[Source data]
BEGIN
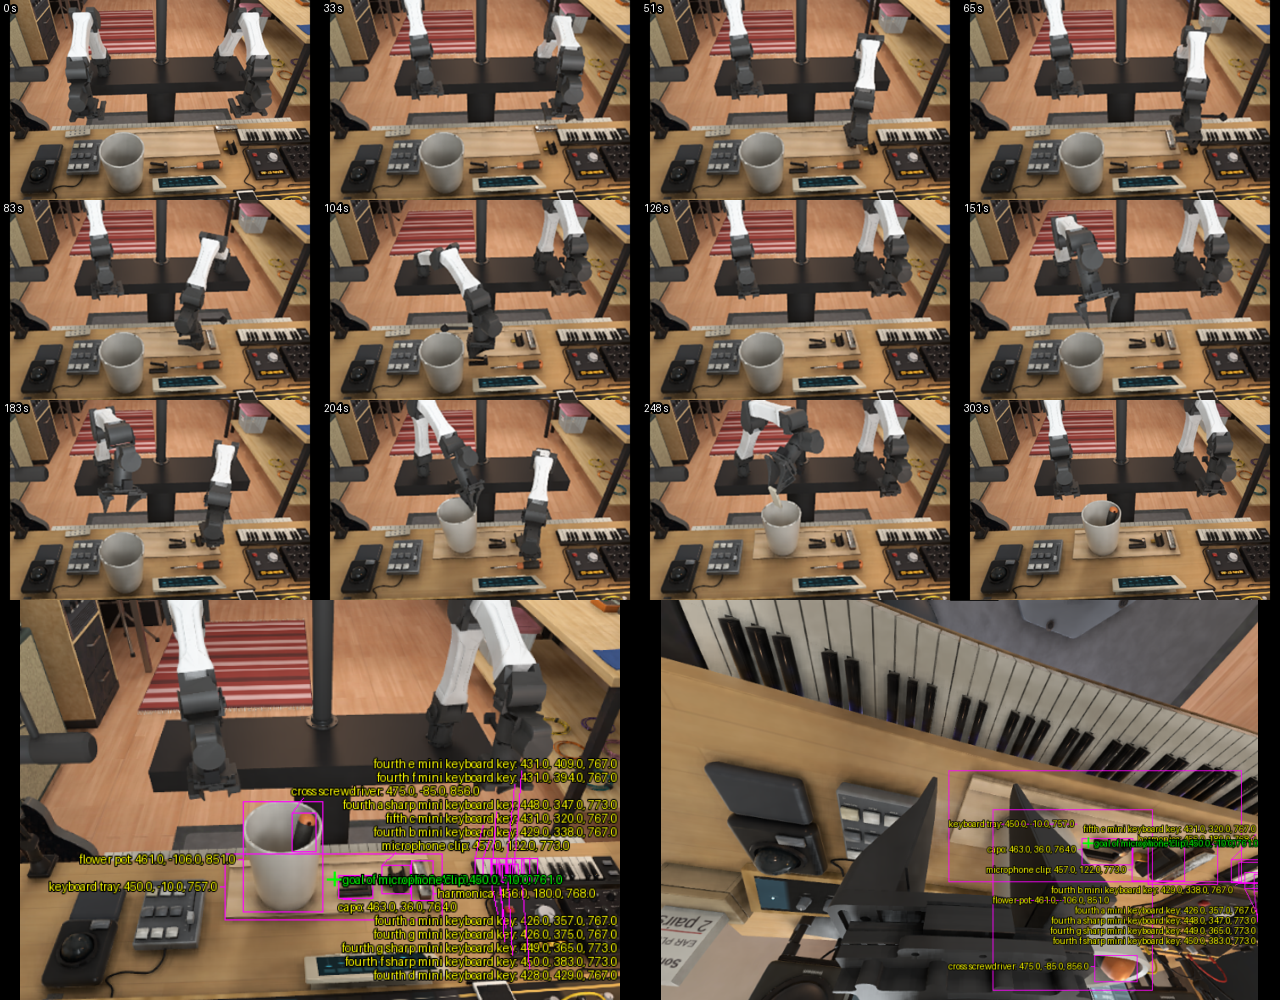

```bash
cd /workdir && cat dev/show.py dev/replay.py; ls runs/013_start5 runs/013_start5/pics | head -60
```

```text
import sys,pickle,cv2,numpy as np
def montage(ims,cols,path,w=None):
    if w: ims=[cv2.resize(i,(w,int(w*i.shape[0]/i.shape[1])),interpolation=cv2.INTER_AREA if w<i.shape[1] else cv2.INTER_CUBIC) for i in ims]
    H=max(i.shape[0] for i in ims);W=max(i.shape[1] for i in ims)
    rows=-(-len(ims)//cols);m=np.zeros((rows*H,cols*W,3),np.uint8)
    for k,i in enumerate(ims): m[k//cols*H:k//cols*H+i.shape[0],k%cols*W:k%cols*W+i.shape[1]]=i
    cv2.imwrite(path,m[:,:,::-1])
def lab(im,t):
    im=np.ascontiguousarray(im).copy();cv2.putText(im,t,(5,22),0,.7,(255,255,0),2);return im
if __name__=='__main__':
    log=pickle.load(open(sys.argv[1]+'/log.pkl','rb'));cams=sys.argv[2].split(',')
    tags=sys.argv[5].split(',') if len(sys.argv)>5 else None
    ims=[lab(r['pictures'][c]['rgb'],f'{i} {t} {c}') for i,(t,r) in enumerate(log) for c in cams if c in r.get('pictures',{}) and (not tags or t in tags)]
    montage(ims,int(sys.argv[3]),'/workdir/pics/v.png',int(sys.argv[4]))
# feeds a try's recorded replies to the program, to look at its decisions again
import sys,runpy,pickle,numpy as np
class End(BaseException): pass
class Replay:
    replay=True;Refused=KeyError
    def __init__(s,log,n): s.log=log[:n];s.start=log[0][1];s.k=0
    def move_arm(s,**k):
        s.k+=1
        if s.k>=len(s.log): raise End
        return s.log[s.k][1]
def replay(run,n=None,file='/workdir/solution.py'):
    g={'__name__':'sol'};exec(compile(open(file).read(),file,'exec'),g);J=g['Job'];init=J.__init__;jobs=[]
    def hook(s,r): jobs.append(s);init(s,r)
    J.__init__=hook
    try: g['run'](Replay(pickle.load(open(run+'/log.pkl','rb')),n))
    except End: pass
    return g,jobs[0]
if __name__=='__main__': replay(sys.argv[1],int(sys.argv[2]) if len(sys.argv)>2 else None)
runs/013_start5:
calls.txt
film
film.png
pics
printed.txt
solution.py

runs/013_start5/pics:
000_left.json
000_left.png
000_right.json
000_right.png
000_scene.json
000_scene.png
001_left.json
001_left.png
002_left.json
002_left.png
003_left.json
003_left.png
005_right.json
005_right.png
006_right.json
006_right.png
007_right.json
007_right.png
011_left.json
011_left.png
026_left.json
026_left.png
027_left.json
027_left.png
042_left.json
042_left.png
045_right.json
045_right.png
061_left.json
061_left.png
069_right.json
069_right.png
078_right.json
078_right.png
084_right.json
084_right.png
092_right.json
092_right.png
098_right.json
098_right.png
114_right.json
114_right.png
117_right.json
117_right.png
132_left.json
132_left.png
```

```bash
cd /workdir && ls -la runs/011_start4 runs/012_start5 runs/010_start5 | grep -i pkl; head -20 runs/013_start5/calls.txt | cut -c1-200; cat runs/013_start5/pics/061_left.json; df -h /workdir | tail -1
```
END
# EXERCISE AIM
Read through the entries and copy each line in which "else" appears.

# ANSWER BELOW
    if w: ims=[cv2.resize(i,(w,int(w*i.shape[0]/i.shape[1])),interpolation=cv2.INTER_AREA if w<i.shape[1] else cv2.INTER_CUBIC) for i in ims]
    tags=sys.argv[5].split(',') if len(sys.argv)>5 else None
if __name__=='__main__': replay(sys.argv[1],int(sys.argv[2]) if len(sys.argv)>2 else None)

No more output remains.